Однако в Петровицах, в одноименном отеле, выяснилось, что все номера заняты, и барышня из чешской администрации, отвечавшая за расселение группы, отправила меня в небольшой пансион «Терезия», где еще были места. Буржуйский рай в два этажа с бассейном и лужайкой, с сауной и камином в обеденном зале. Я тут же выкупался и упал на кровать, а ведь за все лето ни разу не купался. Короткими ночами между сменами в нетрезвых рваных снах шумело море. Но в Чехии, как известно, моря нет. Такое интересное ощущение – я единственный русский в этой маленькой приграничной деревушке. Остальные нахлынут часа через два. Но пока я лежу вне каких бы то ни было координат – вне съемок, вне страны, в пустом отеле, где и хозяев не видать – рай.

По прибытии группы разразился скандал. Директор картины, одержимая высоким порывом экономии безмерно растраченных средств, решила «уплотнить» расселение и впихнуть всех в один отель. В благостном припадке было отдано распоряжение селить по двое в одноместные номера, а от «Терезии» отказаться.

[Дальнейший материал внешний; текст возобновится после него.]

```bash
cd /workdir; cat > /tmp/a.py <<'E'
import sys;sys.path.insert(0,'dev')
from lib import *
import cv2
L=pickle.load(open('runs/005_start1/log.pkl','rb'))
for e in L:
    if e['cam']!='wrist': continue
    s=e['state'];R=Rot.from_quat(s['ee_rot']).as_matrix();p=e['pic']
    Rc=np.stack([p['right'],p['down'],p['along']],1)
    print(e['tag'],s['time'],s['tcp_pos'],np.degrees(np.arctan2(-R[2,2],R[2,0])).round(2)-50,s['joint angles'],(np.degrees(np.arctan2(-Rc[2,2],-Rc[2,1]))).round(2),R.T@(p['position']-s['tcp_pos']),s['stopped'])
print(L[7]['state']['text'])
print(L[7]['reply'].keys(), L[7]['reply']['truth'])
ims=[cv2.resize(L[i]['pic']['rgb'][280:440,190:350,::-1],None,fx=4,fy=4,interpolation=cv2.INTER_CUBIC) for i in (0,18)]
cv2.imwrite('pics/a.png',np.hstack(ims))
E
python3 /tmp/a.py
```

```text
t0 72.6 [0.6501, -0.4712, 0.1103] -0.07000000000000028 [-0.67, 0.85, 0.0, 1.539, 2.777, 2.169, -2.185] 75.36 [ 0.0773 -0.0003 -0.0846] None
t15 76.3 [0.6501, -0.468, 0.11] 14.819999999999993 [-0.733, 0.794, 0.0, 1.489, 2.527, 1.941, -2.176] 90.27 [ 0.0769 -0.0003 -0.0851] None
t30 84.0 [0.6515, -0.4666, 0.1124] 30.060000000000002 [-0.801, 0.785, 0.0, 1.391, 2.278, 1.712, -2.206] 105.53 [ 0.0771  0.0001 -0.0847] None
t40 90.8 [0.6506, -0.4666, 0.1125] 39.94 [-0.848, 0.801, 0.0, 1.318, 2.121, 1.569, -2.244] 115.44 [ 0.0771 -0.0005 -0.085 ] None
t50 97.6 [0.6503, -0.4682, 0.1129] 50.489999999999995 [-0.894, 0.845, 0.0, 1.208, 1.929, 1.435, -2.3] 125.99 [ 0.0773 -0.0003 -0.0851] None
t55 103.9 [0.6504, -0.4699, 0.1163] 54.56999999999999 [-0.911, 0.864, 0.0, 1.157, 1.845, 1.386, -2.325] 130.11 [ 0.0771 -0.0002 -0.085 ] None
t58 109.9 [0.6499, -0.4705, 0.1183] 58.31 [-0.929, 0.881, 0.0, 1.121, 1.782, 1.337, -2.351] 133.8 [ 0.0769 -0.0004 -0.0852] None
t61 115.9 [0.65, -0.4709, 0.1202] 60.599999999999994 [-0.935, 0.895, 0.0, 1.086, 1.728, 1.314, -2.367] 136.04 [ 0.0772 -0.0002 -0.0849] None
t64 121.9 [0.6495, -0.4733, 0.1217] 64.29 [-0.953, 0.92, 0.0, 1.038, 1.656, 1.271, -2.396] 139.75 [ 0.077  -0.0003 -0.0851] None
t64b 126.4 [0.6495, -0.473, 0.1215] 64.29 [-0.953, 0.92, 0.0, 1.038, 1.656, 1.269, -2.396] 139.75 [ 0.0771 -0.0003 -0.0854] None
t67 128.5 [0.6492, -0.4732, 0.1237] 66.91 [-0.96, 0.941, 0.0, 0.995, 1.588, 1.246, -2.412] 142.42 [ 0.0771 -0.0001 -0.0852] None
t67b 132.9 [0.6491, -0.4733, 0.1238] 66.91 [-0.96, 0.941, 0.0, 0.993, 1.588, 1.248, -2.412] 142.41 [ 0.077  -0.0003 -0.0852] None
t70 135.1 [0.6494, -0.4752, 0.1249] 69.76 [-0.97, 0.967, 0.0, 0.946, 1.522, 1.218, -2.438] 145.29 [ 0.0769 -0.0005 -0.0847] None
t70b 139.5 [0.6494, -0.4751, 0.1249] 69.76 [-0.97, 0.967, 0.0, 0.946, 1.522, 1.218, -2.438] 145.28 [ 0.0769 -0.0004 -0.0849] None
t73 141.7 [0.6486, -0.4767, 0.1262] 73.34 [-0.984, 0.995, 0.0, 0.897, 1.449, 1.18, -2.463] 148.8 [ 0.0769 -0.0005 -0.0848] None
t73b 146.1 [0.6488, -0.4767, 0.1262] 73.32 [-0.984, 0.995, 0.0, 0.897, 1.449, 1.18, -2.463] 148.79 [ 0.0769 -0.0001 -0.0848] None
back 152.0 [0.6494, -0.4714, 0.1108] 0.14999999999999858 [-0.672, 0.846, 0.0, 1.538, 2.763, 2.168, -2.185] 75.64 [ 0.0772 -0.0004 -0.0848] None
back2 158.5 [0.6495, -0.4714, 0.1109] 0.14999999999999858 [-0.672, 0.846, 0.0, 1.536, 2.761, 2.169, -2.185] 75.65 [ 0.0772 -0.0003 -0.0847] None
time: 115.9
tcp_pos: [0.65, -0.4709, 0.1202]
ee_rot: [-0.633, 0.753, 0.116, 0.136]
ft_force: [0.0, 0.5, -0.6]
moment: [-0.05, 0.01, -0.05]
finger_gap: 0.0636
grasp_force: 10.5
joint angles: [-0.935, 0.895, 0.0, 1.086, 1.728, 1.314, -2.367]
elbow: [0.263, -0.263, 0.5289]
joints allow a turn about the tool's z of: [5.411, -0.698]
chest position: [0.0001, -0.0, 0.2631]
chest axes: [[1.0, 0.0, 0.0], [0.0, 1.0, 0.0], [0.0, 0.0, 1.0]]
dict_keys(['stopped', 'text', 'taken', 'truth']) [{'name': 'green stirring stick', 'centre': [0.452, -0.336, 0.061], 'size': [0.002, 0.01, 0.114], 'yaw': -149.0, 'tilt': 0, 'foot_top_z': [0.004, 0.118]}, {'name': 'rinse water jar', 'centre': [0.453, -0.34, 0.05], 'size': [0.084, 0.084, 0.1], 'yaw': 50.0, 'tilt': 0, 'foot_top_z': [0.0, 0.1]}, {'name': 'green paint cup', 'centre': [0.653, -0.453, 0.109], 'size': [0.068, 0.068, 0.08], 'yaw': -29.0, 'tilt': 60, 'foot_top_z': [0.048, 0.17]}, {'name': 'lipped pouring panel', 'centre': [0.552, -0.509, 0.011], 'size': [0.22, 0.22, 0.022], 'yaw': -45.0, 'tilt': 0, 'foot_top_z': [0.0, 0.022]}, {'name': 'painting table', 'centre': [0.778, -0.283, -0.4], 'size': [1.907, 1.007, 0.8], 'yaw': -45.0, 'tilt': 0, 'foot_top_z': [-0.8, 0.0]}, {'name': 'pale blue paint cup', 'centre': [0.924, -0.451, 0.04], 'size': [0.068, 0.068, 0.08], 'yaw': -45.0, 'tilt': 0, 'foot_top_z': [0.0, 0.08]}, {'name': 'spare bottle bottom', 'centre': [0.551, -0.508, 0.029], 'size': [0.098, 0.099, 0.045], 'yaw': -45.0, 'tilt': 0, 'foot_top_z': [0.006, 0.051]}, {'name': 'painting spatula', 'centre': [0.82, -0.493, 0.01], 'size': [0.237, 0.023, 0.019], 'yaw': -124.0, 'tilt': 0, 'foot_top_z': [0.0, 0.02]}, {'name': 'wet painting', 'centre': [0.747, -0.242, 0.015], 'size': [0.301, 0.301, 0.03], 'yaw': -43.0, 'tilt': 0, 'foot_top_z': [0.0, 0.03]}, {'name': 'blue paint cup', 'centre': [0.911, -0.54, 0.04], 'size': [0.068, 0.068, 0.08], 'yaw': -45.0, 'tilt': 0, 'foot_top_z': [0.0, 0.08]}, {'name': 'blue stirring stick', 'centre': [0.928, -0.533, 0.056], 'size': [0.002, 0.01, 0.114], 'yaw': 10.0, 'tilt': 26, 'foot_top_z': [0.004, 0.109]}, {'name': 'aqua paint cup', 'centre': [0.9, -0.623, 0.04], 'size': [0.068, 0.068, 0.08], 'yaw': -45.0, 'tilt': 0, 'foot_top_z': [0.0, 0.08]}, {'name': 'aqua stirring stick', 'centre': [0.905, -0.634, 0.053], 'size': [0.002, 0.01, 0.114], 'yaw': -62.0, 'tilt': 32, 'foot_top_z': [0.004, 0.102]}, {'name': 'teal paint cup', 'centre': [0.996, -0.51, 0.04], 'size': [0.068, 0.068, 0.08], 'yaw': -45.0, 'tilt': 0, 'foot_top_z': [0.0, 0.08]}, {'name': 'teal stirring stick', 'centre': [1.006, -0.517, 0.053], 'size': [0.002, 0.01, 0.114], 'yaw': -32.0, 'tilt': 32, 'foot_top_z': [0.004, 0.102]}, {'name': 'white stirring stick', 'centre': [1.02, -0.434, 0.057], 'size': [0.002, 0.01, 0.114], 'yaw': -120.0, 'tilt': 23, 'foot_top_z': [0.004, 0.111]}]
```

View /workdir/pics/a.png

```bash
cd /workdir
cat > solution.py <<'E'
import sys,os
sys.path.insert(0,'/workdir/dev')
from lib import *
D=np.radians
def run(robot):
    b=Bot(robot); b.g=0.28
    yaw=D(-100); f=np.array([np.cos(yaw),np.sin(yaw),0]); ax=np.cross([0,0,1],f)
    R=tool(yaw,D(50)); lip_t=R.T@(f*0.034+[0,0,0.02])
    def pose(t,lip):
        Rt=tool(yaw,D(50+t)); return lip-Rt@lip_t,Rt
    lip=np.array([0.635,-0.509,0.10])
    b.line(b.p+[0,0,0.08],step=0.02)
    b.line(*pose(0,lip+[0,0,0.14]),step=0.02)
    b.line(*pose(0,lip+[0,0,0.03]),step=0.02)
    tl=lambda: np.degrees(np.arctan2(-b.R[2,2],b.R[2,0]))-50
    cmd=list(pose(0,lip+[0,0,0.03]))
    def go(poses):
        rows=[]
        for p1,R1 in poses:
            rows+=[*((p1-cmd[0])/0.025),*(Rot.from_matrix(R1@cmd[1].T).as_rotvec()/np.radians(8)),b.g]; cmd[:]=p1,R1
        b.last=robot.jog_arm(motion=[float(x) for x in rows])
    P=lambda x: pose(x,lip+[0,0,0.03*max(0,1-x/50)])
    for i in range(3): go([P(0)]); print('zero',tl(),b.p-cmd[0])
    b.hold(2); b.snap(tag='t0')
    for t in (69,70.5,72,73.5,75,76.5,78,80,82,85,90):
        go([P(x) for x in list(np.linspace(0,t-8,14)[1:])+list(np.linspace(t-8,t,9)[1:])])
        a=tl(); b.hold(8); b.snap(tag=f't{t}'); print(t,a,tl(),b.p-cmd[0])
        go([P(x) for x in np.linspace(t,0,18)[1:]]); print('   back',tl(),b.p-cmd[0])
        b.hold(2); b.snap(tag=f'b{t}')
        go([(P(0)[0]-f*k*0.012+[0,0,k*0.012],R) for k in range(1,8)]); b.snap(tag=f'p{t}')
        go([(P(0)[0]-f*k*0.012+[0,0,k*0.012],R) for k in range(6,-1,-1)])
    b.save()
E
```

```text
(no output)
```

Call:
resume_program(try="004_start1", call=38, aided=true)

– Алексей Злобин, выписывайтесь из «Терезии» и подселяйтесь к Олегу Юдину.

Мне почему-то эта идея не показалась блестящей:

– Это невозможно.

– Почему же?

– Простите, но если весь коллектив настолько безнадежно сплотился, что готов спать в обнимку, то я не решаюсь нарушить эту идиллию своим присутствием.

– Прекратите ерничать, Алексей, и подчиняйтесь общим решениям!

– Это каким же?

– Будете жить с Юдиным.

Я вспомнил долгие ночи на картине Сокурова «Молох», когда до неприличия умный Олег часами читал наизусть Бродского. Взглянул на Олежку и не увидел в его взоре особого счастья – у него теперь иные интересы, не предполагающие ночного соседа в моем лице: он стремительно худел от изматывающей работы и захватывающего романа, или наоборот, одним словом, ему ну совсем не до меня. «Спасай!» – кричал его высокообразованный взгляд.

– Простите, – сказал я директору, – во-первых, я страшно храплю, во-вторых, Юдин все время будет читать вслух Бродского, а это невыносимо, и в-третьих, у него в номере двуспальная кровать.

– Раздвинем.

– Не раздвигается, я уже посмотрел.

– И что, мы из-за вас одного будем оплачивать целый отель?

– Нет, почему же, я вот Таню Деткину с собой возьму – в соседнюю комнату, а вниз поселим Славу Быстрицкого – к нему как раз жена приезжает.

– Вы здесь не распоряжайтесь, я сказала – к Юдину, значит, к Юдину.

– Марина, простите, Сергеевна, – опасно повышаю тон, – если я с кем-то и буду жить в одной комнате на четвертом месяце экспедиции, то, поверьте мне, уж не с Олегом Юдиным.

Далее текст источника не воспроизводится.